膝外側組織の拘縮治療において重要な要素の一つと考えている解剖の論文を共有します。







Purpose/Hypothesis
この研究は、(1) 遠位 ITB の付着部位と関連する骨および軟組織のランドマークとの関係の定量的な解剖学的および X 線写真評価を実行すること、および (2) 定量化することが目的である。また、 遠位ITBの深部(カプラン)線維の生体力学的特性を明らかにすることである。
 遠位 ITB には、その解剖学的アタッチメントに関する定義可能なパラメーターと、単純な X 線所見と相関する外科的に関連するランドマークとの一貫した関係があるという仮説が立てられた。 さらに、カプラン線維の生体力学的特性が、脛骨内旋における重要な役割を果たすという仮説が立てられた。



Methods
10例のご献体を、解剖学的および X 線撮影の目的で解剖した。 座標測定装置は、遠位 ITB の遠位大腿骨、膝蓋骨、および近位脛骨への付着領域と、関連する骨ランドマークとの関係を定量化した。 関連する解剖学的構造の付着部位にピンを挿入して、関連する骨のランドマークに対するそれらの位置を蛍光透視ガイドで評価することにより、レントゲン写真の分析を行った。 1生体力学的評価では、プレコンディショニングプロトコル後の大腿骨遠位部へのカプラン線維の付着部の破損に対する負荷と剛性が定量化された。



Result
2つのKaplan線維束が、大腿骨骨幹(隆起部)に付着していることが確認された。近位および遠位の束は、それぞれ外側上顆の近位53.6mm(95%CI、50.7~56.6mm)および31.4mm(95%CI、27.3~35.5mm)の大腿骨遠位部に付着していた。付着部中心は22.5mm(95%CI、19.1-25.9mm)の間隔であった。脛骨近位部におけるITB遠位部の総挿入面積は429.1mm2(95%CI、349.2-509.1mm2)であった。また、遠位ITBの骨膜層は膝外側包と密接に関連していることが確認された。その起始部は外側腓腹筋結節に近接しており、脛骨近位部では腓骨頭とGerdy結節の間の外側脛骨結節に付着していた。X線画像解析により、定量的な解剖学的所見が裏付けられた。pull-to-failure試験中の平均最大荷重は、近位および遠位のKaplan線維でそれぞれ71.3Nおよび170.2Nであった。

Conclusion
この研究の最も重要な発見は、遠位 ITB の 2 つの異なる深い束 (カプラン線維) が特定されたことである。 ITB の深層の各線維は、新たに識別された別個の骨隆起に関連付けられていた。 X線分析によりランドマークが確立された。 生体力学的試験により、カプラン線維は大腿骨遠位部に強力に付着し、それによって膝の回旋安定性における役割をサポートしていることが明らかになった。

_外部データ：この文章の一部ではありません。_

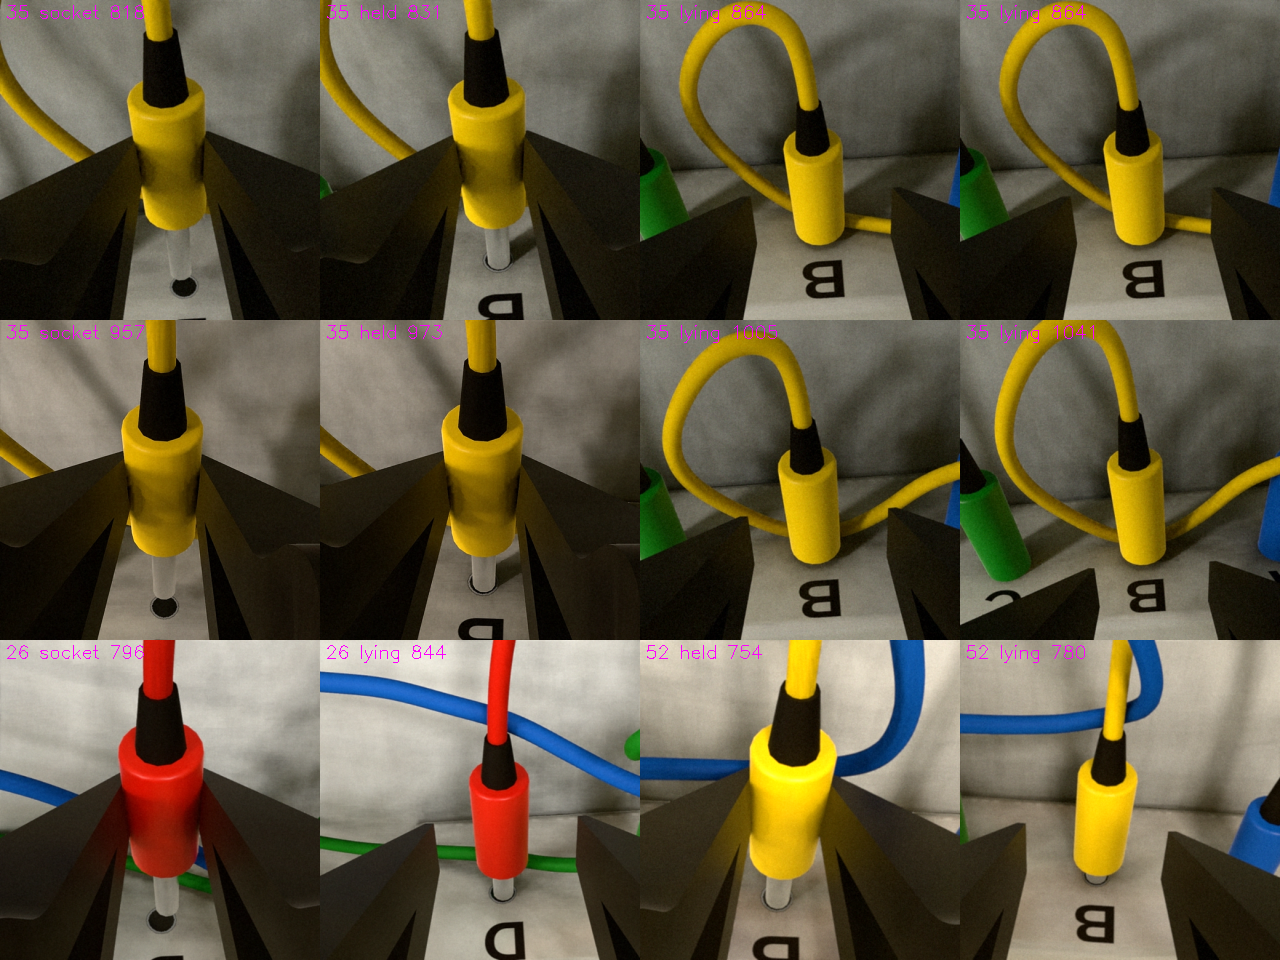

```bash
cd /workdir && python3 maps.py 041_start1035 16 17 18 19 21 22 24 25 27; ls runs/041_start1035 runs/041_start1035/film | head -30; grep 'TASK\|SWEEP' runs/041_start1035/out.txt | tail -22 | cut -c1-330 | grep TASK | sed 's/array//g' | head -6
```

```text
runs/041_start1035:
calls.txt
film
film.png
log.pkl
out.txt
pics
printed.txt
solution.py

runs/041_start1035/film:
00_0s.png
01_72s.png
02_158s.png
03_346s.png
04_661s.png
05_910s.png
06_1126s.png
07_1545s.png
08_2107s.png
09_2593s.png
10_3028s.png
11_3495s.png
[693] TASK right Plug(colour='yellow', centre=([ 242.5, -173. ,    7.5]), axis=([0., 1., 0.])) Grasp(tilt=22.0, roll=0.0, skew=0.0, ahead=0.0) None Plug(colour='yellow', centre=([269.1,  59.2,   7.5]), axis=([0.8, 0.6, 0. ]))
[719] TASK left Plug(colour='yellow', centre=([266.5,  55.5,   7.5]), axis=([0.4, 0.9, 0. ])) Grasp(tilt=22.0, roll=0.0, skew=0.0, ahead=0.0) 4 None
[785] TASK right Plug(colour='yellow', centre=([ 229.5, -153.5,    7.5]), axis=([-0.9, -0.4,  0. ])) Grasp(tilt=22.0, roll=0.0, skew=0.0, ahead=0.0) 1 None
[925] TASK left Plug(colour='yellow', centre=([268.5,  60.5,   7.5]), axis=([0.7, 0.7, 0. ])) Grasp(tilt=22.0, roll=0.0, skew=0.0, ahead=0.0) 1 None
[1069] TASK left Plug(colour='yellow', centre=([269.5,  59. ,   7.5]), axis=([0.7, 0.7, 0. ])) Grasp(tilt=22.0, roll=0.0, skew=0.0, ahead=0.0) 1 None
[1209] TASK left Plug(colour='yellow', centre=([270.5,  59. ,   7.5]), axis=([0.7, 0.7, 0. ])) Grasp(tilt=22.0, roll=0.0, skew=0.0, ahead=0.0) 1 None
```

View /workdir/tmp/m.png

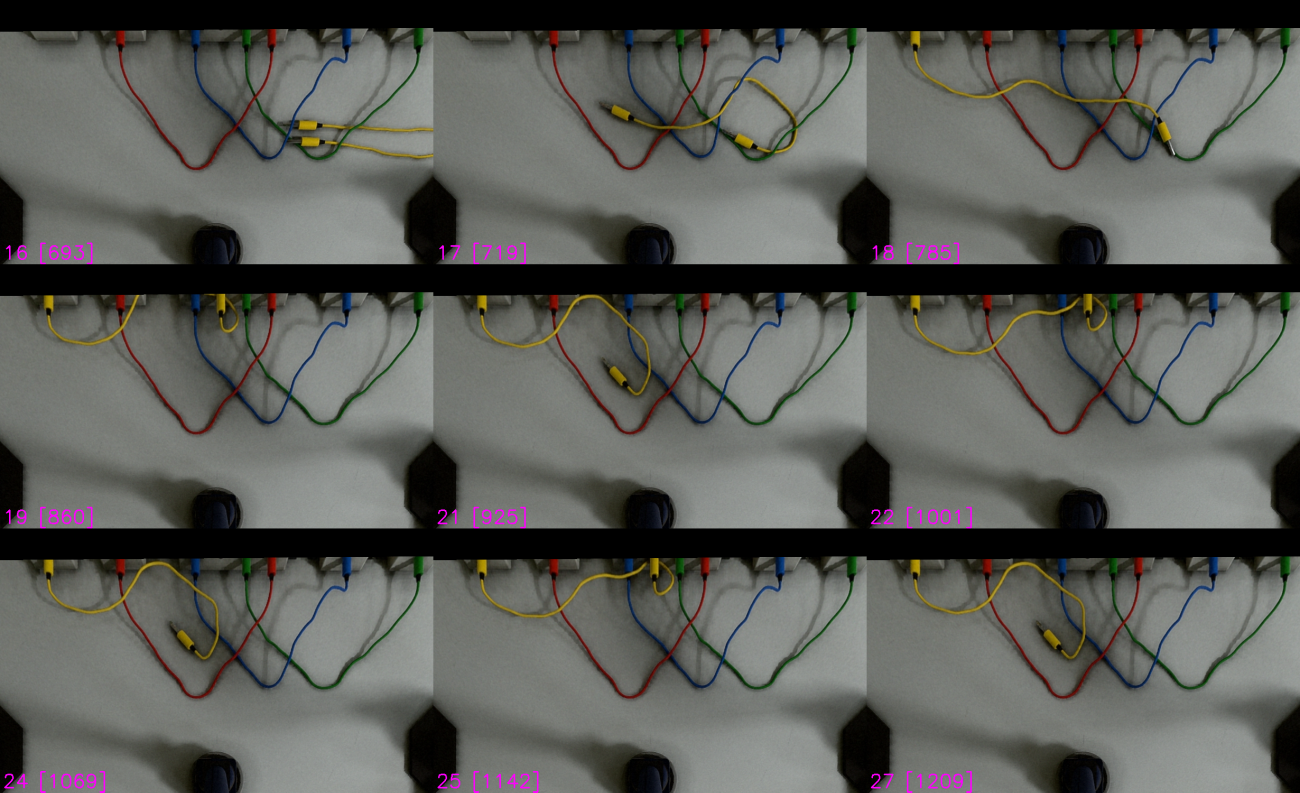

ITBの中でも深層に位置するカプラン線維は、強固に内旋を制動するようです。この線維は伸展位よりも屈曲域でより内旋を制動することも報告(Lobenhoffer,et al:Arch Orthop Trauma Surg 1978)されていました。ALL、SBF、VL、関節包、PLT、LCL、PLFなどPostero Lateral Coner組織との関わり合いを考えながら評価、治療を行っていきます。